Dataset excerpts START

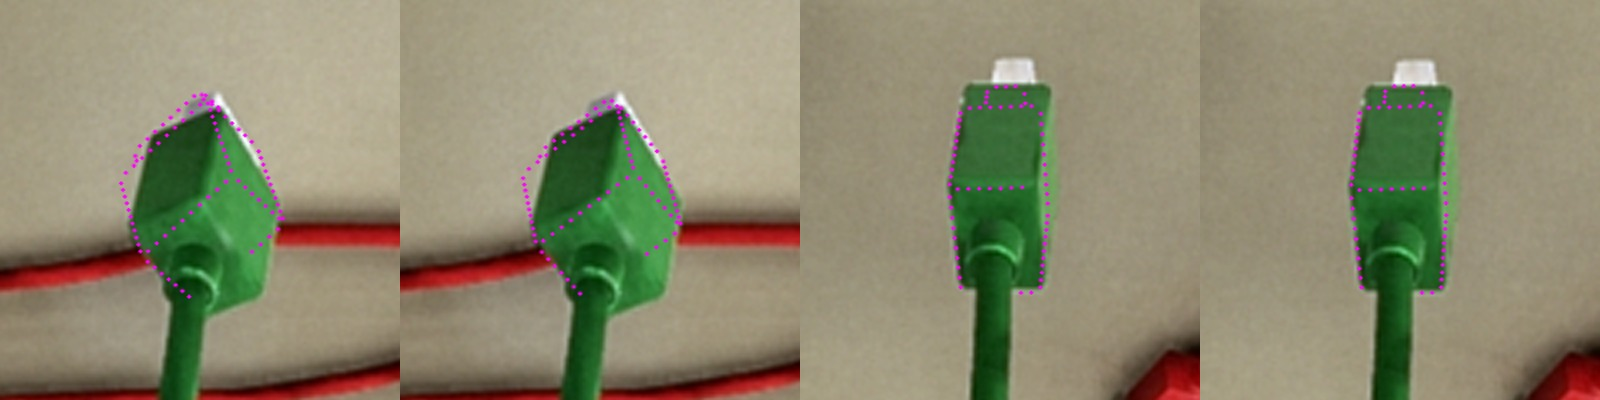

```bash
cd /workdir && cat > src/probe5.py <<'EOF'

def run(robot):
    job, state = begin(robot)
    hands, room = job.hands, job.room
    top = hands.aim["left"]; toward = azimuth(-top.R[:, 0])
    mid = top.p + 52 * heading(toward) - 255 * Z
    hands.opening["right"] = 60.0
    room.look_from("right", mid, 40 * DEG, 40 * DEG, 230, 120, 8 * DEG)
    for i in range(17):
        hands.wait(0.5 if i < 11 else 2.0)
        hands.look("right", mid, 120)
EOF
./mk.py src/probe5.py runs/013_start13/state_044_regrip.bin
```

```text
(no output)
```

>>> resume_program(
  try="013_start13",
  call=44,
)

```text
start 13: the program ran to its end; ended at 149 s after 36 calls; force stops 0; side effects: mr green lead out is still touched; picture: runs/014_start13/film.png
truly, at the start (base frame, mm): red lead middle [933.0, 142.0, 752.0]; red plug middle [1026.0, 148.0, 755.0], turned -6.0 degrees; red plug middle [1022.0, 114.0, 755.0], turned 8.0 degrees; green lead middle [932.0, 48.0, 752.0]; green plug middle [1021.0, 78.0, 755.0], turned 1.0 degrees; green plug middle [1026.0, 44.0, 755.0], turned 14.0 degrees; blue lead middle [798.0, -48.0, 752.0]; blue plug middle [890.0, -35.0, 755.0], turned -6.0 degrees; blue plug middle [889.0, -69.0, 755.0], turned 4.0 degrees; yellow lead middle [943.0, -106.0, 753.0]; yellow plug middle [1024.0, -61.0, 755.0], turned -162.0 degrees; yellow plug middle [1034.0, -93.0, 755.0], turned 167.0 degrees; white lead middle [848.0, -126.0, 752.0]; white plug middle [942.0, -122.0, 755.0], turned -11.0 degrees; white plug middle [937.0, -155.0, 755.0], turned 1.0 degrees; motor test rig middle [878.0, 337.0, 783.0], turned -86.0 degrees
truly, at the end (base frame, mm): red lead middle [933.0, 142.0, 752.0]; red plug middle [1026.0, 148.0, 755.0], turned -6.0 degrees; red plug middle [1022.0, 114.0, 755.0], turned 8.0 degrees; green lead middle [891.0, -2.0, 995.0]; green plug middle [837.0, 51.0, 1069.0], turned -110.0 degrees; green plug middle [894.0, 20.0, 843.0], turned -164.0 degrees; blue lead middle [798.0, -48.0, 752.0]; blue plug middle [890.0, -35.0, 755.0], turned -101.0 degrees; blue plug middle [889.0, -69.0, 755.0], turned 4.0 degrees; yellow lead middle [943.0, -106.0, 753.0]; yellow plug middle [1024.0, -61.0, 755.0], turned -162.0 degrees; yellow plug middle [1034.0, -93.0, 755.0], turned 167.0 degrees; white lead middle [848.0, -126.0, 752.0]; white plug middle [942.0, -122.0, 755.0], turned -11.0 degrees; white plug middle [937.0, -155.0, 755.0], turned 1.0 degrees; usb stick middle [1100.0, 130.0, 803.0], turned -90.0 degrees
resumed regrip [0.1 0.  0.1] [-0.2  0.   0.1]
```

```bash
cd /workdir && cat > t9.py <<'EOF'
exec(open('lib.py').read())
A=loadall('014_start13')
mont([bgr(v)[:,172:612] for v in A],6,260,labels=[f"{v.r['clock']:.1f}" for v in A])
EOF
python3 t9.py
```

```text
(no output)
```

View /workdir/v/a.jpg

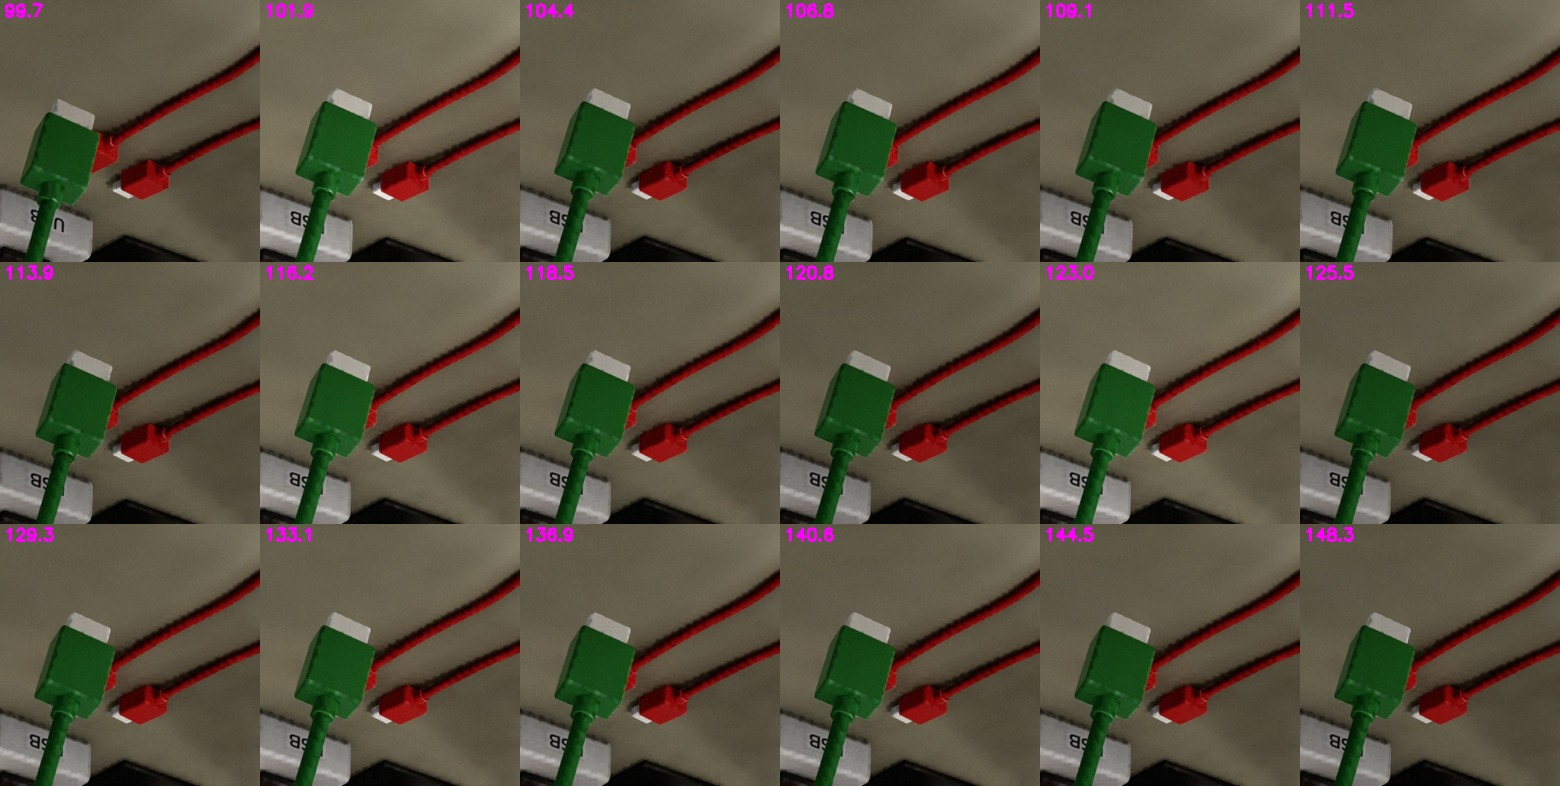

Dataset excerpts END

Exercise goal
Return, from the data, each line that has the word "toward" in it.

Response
    top = hands.aim["left"]; toward = azimuth(-top.R[:, 0])
    mid = top.p + 52 * heading(toward) - 255 * Z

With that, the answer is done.